A Paris, on murmure dans les "cercles" que la réforme fiscale lancée par Jean-Marc Ayrault bat de l'aile. Il faut avouer qu'elle compte suffisamment d'opposants contradictoires. A gauche du PS, on n'y croit pas, ou souhaite franchement son échec. Le peu d'empressement à applaudir la démarche fut tristement prévisible, à l'exception de quelques voix, notamment syndicales. A droite, on est en rage. La récente réunion de réflexion pour le programme 2017 au siège de l'UMP, le 18 décembre, a confirmé le virage ultra-libéral de ce parti qui hier encore se croyait gaulliste. Au gouvernement, la grande remise à plat d'Ayrault fait grincer des dents chez Pierre Moscovici. A l'Elysée même, on nous répète que François Hollande n'y est pas favorable.
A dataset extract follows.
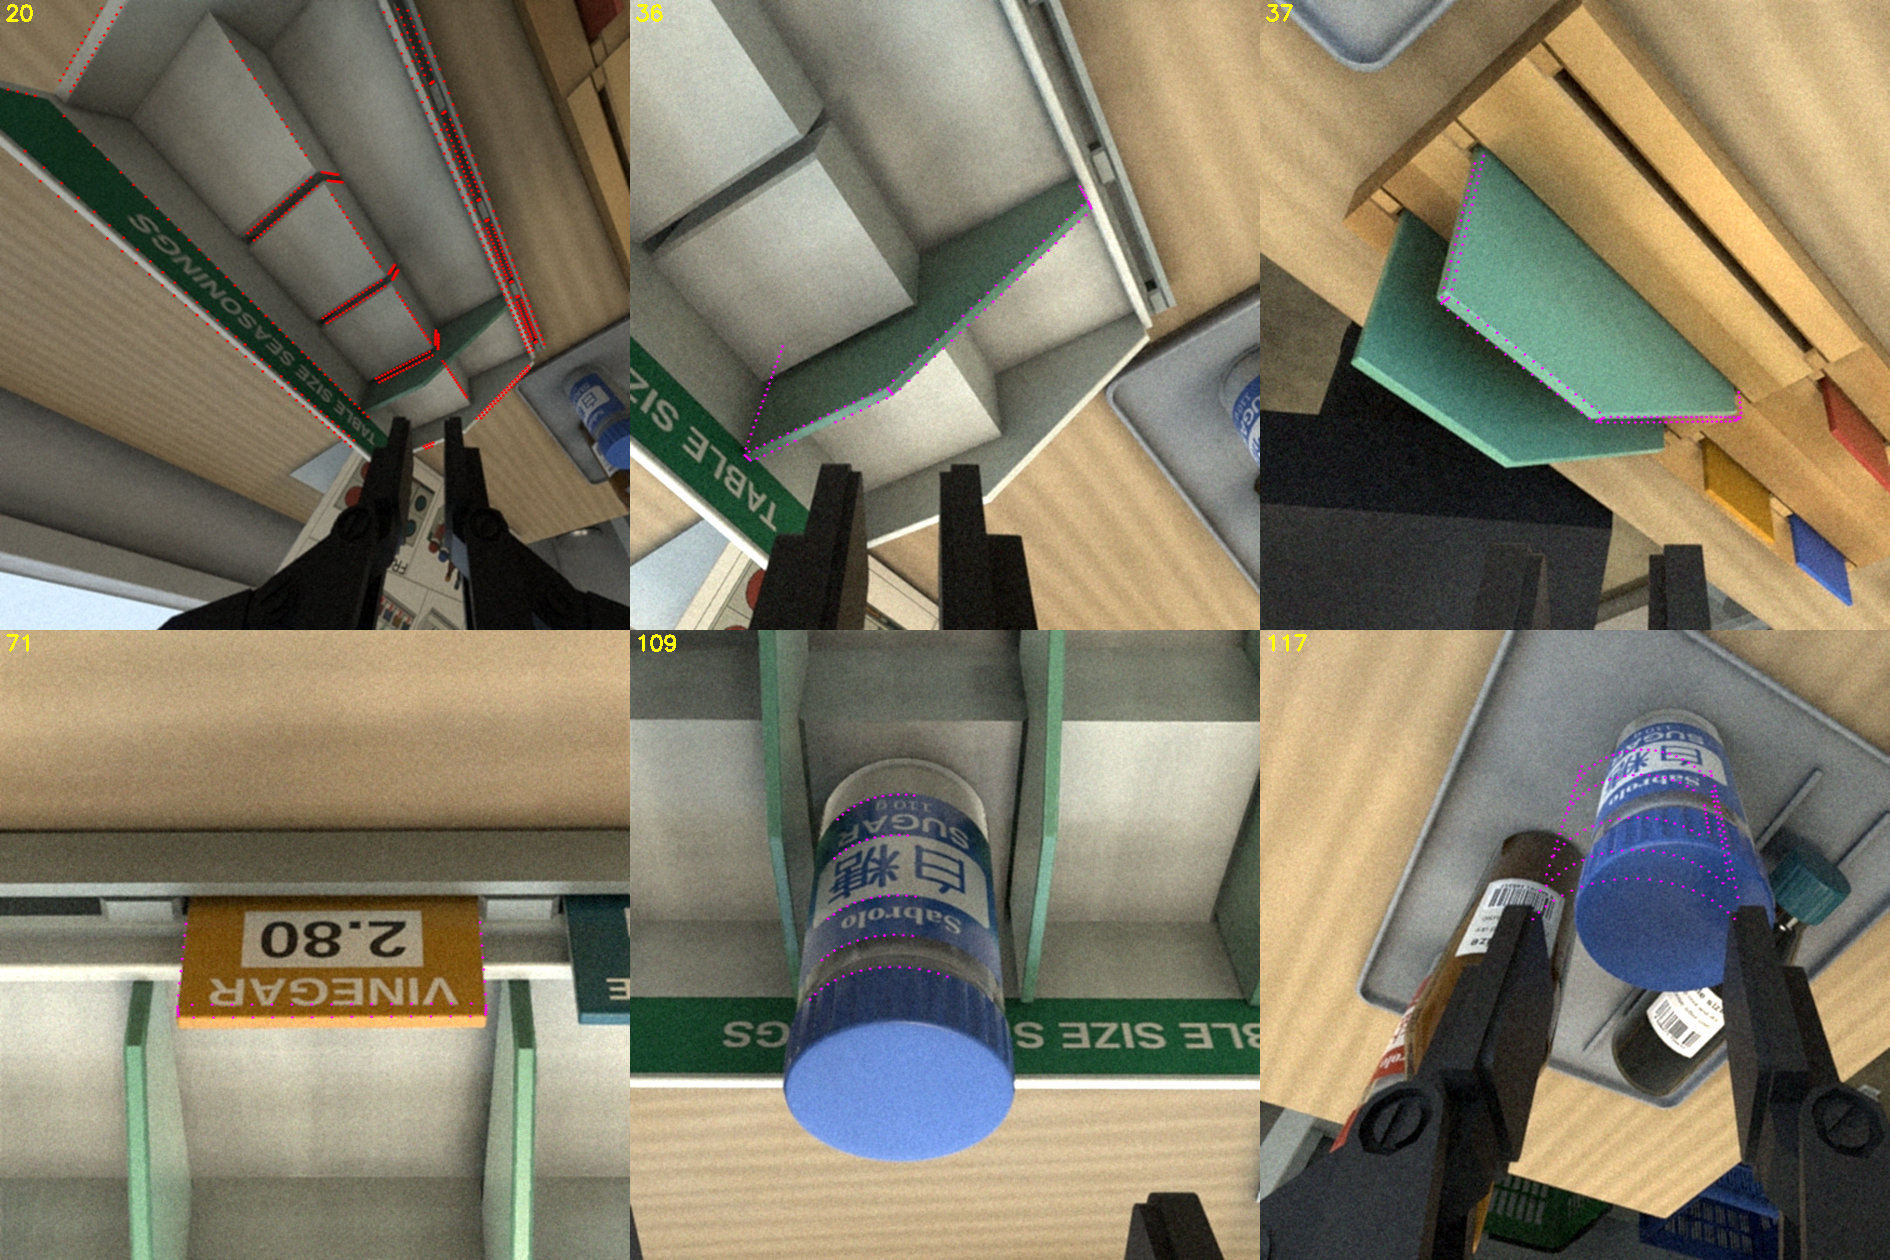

Depuis mai 2012, Pierre Moscovici, puisqu'il est le ministre responsable de ce sujet, a franchement gâché l'affaire: un sous-ministre fraudeur, des hausses d'impôts 2013 mal "vendues", puis, au sortir de l'été, il s'inquiète d'un ras-le-bol fiscal, lequel lui est revenu dans la figure, en grand, et de façon nationale quelques semaines plus tard. De couacs en bêtises, la politique fiscale du gouvernement s'est trouvée une nouvelle fois brouillée au point qu'il fallait une remise à plat, une révolution fiscale, appelez-la comme vous voulez. Seul comptera la résultat.
"Il n’y aura pas de pause fiscale pour les ménages en 2014" nous assurent les Echos. Le budget 2014 comprend très peu de hausses d'impôt, 3 milliards d'euros à peine.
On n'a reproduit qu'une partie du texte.